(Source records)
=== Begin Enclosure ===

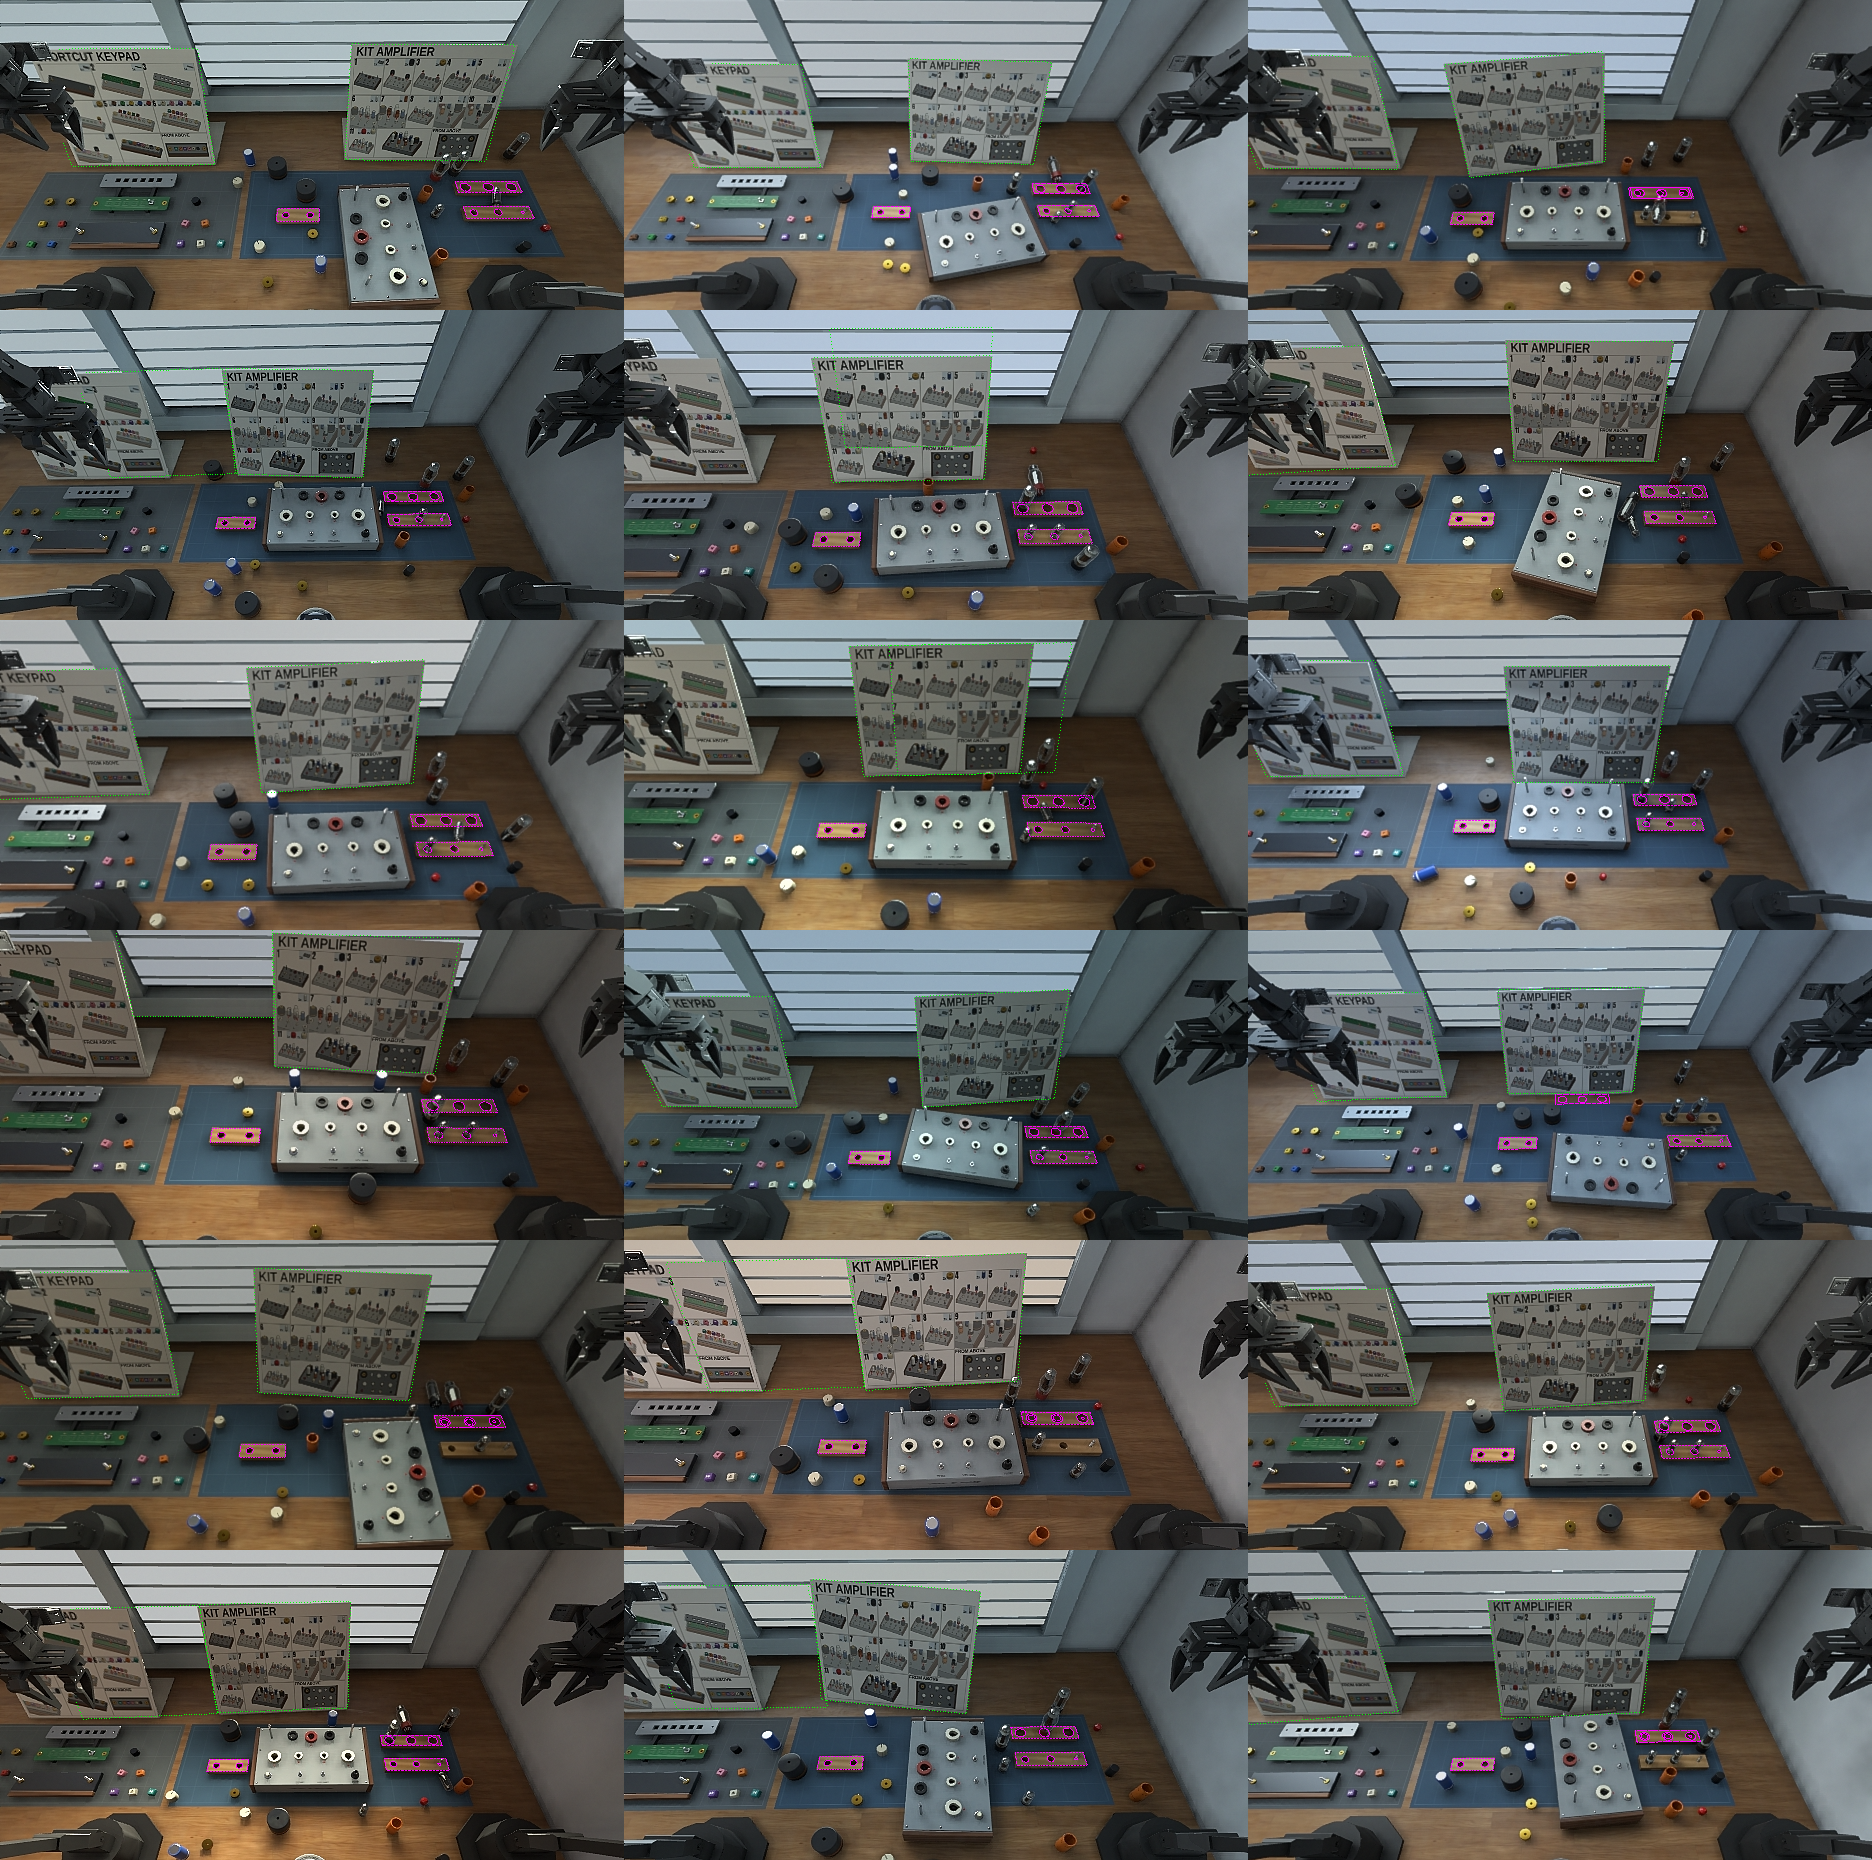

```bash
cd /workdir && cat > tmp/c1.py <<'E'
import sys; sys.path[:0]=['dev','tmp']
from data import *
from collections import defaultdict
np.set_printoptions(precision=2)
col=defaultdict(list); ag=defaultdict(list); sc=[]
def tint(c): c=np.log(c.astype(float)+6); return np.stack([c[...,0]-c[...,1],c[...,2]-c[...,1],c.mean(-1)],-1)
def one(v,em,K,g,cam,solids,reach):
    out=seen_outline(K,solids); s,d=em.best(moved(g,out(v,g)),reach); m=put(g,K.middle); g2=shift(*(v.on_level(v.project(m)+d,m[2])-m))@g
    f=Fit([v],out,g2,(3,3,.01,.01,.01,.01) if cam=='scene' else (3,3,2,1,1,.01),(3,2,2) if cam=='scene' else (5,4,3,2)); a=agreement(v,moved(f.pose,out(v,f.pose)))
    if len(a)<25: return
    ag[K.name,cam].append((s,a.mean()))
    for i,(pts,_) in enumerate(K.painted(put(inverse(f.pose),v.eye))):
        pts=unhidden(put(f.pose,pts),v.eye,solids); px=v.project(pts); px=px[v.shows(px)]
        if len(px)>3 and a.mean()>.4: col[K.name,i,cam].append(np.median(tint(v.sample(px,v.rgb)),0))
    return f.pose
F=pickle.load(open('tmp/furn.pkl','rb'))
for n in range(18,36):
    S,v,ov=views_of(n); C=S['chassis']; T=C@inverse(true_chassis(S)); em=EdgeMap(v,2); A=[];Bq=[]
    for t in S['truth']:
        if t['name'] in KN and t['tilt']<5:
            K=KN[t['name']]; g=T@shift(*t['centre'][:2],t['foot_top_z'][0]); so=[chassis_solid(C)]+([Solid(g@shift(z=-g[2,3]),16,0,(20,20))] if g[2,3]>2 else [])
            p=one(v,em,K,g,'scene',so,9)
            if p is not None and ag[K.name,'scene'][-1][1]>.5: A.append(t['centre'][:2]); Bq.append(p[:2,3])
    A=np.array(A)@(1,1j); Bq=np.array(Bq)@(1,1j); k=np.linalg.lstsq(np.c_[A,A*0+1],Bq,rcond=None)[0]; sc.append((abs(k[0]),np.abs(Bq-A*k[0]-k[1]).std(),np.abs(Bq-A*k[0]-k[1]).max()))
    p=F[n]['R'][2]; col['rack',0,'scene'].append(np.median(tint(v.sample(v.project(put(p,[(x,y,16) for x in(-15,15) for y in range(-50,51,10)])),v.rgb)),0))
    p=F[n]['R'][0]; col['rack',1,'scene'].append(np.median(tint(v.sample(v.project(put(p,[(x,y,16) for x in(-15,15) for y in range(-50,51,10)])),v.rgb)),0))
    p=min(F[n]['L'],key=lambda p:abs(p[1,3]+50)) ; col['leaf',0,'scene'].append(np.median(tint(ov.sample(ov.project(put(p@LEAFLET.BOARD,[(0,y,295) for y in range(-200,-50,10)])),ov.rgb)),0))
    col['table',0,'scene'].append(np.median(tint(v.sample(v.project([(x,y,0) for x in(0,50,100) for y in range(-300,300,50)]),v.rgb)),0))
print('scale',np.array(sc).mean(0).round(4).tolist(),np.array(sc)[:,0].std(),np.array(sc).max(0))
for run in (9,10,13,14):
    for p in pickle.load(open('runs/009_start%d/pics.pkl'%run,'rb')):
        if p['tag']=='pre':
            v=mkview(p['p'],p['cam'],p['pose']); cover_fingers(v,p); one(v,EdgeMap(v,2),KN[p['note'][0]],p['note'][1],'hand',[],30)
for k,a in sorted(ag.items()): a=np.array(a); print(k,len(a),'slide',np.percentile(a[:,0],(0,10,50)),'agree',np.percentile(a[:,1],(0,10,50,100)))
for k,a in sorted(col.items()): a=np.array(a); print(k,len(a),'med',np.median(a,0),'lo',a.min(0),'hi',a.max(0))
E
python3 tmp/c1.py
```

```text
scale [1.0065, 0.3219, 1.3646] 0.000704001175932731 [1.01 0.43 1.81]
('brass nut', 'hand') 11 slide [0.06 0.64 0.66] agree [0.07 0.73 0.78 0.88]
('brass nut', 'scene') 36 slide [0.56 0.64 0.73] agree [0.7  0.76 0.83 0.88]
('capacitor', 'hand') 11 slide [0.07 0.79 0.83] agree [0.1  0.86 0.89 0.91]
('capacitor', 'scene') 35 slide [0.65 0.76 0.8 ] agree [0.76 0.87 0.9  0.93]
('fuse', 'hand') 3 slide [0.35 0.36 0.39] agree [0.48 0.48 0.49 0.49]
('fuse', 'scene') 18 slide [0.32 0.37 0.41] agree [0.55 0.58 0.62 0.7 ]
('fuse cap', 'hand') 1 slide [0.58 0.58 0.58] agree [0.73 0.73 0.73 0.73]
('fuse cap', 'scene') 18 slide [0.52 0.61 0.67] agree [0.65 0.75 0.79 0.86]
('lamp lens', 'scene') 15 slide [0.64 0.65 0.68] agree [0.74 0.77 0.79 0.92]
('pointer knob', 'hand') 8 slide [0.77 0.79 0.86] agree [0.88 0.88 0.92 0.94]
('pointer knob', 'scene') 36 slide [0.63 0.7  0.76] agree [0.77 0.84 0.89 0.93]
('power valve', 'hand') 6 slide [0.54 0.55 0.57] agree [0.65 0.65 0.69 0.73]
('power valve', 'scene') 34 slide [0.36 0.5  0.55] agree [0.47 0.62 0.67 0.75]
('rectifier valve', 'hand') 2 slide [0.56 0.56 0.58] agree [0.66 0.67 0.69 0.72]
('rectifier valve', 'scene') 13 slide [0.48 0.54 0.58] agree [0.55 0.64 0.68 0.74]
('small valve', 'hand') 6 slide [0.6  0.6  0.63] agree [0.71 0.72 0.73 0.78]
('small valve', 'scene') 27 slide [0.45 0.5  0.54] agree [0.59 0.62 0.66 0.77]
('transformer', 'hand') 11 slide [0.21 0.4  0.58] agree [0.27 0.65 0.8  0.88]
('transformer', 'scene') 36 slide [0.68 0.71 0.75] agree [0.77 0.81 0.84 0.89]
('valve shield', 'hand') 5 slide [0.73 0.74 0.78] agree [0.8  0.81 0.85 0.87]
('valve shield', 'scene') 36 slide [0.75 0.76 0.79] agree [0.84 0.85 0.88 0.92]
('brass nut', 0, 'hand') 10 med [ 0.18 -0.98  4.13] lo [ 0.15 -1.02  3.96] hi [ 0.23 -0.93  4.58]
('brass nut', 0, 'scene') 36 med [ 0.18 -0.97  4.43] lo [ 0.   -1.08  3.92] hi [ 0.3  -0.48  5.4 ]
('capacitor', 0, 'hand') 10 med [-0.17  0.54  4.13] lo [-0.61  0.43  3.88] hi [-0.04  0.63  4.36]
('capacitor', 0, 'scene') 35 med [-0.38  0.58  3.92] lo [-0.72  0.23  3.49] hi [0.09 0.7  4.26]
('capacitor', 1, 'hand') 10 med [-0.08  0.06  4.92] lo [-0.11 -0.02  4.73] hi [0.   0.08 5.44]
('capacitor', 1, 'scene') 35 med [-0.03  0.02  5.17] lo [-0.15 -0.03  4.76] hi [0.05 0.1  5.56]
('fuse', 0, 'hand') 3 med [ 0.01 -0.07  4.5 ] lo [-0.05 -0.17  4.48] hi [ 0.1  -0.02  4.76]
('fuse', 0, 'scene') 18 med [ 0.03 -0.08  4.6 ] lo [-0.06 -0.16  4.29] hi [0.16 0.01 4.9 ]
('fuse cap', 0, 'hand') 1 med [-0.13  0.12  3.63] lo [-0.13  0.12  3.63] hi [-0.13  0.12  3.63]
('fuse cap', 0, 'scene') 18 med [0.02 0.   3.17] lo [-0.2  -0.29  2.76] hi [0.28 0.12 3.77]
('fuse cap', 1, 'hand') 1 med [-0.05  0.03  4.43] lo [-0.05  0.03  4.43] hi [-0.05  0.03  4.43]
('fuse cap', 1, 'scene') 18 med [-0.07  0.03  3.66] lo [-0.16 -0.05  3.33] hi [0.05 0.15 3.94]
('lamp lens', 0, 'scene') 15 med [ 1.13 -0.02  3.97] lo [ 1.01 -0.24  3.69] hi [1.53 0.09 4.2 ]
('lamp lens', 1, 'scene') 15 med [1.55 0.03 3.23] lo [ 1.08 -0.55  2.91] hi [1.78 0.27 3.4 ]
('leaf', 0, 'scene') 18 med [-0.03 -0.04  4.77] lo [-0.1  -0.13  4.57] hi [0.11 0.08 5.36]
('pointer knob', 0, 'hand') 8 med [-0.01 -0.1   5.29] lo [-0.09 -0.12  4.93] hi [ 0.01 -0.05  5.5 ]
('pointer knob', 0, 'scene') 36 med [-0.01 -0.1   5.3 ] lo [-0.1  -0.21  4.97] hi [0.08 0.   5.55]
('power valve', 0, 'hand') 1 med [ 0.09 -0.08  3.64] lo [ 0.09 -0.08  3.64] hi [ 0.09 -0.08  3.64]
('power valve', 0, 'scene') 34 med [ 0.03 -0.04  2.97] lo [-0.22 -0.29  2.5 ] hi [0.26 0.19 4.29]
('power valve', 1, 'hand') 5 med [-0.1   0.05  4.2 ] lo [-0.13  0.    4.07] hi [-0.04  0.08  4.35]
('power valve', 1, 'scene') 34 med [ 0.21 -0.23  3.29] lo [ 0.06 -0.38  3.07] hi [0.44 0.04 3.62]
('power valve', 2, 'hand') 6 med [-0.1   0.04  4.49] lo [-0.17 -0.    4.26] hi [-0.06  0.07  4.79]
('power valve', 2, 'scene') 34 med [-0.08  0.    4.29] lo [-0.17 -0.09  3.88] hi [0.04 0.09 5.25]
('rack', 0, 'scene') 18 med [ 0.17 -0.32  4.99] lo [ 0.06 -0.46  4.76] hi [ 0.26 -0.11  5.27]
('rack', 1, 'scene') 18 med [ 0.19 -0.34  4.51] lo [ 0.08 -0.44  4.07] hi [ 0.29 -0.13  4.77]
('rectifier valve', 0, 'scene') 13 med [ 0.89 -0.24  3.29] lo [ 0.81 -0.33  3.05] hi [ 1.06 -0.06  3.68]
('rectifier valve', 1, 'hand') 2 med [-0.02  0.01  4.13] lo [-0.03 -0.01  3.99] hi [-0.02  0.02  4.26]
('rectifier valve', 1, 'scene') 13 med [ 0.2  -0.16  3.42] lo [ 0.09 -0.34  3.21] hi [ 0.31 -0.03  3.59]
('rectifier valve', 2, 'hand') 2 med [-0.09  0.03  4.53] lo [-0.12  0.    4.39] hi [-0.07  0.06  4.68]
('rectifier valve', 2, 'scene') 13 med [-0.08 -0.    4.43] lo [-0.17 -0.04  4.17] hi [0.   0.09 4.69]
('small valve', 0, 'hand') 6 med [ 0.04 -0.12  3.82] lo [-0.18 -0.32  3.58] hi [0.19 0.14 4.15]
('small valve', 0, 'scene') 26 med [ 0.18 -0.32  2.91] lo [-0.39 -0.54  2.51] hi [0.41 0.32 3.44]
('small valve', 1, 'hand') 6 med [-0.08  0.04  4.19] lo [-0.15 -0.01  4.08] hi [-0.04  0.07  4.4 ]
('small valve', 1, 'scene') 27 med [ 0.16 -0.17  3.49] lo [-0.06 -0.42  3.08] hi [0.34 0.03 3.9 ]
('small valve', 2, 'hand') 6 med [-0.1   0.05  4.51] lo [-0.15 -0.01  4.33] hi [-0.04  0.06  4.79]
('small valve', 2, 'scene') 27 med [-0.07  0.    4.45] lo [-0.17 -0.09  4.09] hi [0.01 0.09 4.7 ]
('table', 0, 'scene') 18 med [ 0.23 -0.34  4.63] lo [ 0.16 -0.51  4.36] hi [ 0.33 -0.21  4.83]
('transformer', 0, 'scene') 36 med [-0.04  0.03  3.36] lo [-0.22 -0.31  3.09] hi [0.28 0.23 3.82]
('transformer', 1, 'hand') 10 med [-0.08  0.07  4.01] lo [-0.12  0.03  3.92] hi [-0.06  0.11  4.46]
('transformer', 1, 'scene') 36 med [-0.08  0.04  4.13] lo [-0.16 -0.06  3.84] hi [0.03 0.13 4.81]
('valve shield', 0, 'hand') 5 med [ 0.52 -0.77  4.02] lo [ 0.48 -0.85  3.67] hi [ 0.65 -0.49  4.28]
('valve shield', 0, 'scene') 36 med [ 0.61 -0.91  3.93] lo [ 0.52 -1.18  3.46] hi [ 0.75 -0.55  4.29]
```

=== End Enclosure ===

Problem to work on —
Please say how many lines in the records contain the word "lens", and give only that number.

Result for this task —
3